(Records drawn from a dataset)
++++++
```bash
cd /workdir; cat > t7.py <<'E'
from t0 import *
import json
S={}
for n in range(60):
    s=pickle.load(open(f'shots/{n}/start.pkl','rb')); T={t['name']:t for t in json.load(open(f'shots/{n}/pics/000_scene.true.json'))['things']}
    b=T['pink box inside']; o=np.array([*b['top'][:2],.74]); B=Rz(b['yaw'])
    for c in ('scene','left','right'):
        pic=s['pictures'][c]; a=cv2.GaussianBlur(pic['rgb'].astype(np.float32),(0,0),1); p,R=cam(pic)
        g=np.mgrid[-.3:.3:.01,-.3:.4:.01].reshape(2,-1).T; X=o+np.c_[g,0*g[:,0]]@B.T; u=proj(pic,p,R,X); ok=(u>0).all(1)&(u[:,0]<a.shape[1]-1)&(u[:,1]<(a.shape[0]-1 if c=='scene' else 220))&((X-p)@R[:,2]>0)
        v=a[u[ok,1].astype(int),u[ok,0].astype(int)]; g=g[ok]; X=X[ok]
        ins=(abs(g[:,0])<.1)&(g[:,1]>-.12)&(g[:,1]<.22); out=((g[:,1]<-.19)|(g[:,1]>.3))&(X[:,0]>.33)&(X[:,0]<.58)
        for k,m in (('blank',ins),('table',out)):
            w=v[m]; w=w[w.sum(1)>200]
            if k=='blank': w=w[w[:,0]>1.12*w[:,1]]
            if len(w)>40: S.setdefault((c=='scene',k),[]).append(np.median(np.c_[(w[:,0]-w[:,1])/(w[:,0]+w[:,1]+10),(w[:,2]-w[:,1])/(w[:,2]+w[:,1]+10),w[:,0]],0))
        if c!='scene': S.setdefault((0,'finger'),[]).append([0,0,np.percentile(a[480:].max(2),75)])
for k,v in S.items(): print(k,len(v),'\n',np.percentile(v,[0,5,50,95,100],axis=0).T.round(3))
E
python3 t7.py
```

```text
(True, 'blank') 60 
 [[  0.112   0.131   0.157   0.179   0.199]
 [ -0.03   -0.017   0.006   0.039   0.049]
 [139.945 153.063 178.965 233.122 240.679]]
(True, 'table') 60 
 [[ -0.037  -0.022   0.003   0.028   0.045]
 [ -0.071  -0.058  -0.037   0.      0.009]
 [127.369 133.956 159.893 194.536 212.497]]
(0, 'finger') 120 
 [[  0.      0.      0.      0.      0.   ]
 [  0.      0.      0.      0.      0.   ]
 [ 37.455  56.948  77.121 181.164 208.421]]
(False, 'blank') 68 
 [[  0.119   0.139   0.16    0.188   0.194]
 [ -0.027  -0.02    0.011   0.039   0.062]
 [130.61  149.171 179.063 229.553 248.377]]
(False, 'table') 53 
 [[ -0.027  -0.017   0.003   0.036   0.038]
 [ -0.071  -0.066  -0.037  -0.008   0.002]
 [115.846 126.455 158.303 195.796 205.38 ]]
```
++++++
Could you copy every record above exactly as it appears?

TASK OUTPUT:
```bash
cd /workdir; cat > t7.py <<'E'
from t0 import *
import json
S={}
for n in range(60):
    s=pickle.load(open(f'shots/{n}/start.pkl','rb')); T={t['name']:t for t in json.load(open(f'shots/{n}/pics/000_scene.true.json'))['things']}
    b=T['pink box inside']; o=np.array([*b['top'][:2],.74]); B=Rz(b['yaw'])
    for c in ('scene','left','right'):
        pic=s['pictures'][c]; a=cv2.GaussianBlur(pic['rgb'].astype(np.float32),(0,0),1); p,R=cam(pic)
        g=np.mgrid[-.3:.3:.01,-.3:.4:.01].reshape(2,-1).T; X=o+np.c_[g,0*g[:,0]]@B.T; u=proj(pic,p,R,X); ok=(u>0).all(1)&(u[:,0]<a.shape[1]-1)&(u[:,1]<(a.shape[0]-1 if c=='scene' else 220))&((X-p)@R[:,2]>0)
        v=a[u[ok,1].astype(int),u[ok,0].astype(int)]; g=g[ok]; X=X[ok]
        ins=(abs(g[:,0])<.1)&(g[:,1]>-.12)&(g[:,1]<.22); out=((g[:,1]<-.19)|(g[:,1]>.3))&(X[:,0]>.33)&(X[:,0]<.58)
        for k,m in (('blank',ins),('table',out)):
            w=v[m]; w=w[w.sum(1)>200]
            if k=='blank': w=w[w[:,0]>1.12*w[:,1]]
            if len(w)>40: S.setdefault((c=='scene',k),[]).append(np.median(np.c_[(w[:,0]-w[:,1])/(w[:,0]+w[:,1]+10),(w[:,2]-w[:,1])/(w[:,2]+w[:,1]+10),w[:,0]],0))
        if c!='scene': S.setdefault((0,'finger'),[]).append([0,0,np.percentile(a[480:].max(2),75)])
for k,v in S.items(): print(k,len(v),'\n',np.percentile(v,[0,5,50,95,100],axis=0).T.round(3))
E
python3 t7.py
```

```text
(True, 'blank') 60 
 [[  0.112   0.131   0.157   0.179   0.199]
 [ -0.03   -0.017   0.006   0.039   0.049]
 [139.945 153.063 178.965 233.122 240.679]]
(True, 'table') 60 
 [[ -0.037  -0.022   0.003   0.028   0.045]
 [ -0.071  -0.058  -0.037   0.      0.009]
 [127.369 133.956 159.893 194.536 212.497]]
(0, 'finger') 120 
 [[  0.      0.      0.      0.      0.   ]
 [  0.      0.      0.      0.      0.   ]
 [ 37.455  56.948  77.121 181.164 208.421]]
(False, 'blank') 68 
 [[  0.119   0.139   0.16    0.188   0.194]
 [ -0.027  -0.02    0.011   0.039   0.062]
 [130.61  149.171 179.063 229.553 248.377]]
(False, 'table') 53 
 [[ -0.027  -0.017   0.003   0.036   0.038]
 [ -0.071  -0.066  -0.037  -0.008   0.002]
 [115.846 126.455 158.303 195.796 205.38 ]]
```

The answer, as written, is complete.